I don‘t think that changing the registry policy would solve any of the above problems, but it would create additional friction for developers. Registering for me is about ease of distribution and installation, and encourages experimentation and testing. One can always restrict a package version to stay wherever it is currently, until it creates an unresolvable constraint, and this can make even experimental packages stable. My bigger concern is that very good packages get abandoned for various reasons and the ecosystem evolves past them to the point where they become unusable.
As far as I understand, it’s impossible that a registered package depends on non-registered packages.

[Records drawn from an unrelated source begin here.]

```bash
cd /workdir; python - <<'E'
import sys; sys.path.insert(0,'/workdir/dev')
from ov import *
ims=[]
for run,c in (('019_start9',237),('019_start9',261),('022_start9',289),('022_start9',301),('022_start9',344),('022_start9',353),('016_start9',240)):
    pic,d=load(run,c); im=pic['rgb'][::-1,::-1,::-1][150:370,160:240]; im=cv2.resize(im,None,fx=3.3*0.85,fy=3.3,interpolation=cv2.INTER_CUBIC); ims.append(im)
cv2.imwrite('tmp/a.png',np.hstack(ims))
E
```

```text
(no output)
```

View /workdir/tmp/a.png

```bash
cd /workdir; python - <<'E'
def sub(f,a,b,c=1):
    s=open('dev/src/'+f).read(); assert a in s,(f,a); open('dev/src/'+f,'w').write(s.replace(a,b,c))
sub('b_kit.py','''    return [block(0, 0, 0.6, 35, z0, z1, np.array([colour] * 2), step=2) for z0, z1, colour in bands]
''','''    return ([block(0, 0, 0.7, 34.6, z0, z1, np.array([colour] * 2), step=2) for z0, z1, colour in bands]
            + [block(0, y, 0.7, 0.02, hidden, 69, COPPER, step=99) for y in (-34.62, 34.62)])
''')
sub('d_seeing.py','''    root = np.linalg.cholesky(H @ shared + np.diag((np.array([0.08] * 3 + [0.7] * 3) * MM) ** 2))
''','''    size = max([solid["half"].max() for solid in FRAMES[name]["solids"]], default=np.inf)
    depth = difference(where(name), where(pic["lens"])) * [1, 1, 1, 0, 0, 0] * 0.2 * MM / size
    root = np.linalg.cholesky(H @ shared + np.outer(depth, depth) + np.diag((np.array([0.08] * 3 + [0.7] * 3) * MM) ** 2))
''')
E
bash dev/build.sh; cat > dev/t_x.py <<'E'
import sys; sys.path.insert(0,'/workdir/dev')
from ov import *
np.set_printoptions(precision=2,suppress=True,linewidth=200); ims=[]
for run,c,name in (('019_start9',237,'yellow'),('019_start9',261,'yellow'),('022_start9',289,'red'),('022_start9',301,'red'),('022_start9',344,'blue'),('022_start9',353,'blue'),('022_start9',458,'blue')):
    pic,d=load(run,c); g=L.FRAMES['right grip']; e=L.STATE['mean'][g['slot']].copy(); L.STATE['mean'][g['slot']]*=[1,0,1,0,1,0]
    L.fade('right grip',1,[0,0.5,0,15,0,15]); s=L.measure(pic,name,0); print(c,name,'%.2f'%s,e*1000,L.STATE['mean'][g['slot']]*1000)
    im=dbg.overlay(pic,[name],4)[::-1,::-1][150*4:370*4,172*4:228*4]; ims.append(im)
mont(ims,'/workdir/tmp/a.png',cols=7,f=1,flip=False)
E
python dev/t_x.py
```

Would it be possible to relax the rule about 1.0 being a breaking change? I.e. from now on it could signal people are somehow happy with their package, and can then go from 0.x to 1.0 without a breaking change. And then in case you need a breaking change go straight to 2.0?
You wouldn’t go straight to 2.0, you’d first go to
0.(x+1) and then immediately tag
1.0 after that with the same code, like what we did with Julia
1.0 releasing simultaneously.
Wild suggestion: 1.0 must not be breaking, but rather it must be compatible with 0.x for the largest x on the registry. A compat bound
^1 would include the range 1.x to 0.1, so packages would update to 1.0 transparently. Packages depending on 0.z can specify that explicitly.
This. A hundred times Yes.
The General registry has this policy, for very good reasons. It’s not a requirement from the package manager though and other registries could do things differently if they want. However, for most private registries it would still be recommended to have all dependencies in either the own registry or in General.
" used by" - in passive.
Meaning e.g. if many other registered packages already depend on one’s package, currently e.g. in version 0.3.4, for a year or two, the package author should consider moving to version 1.0, even if (s)he doesn’t consider the API perfectly stable yet.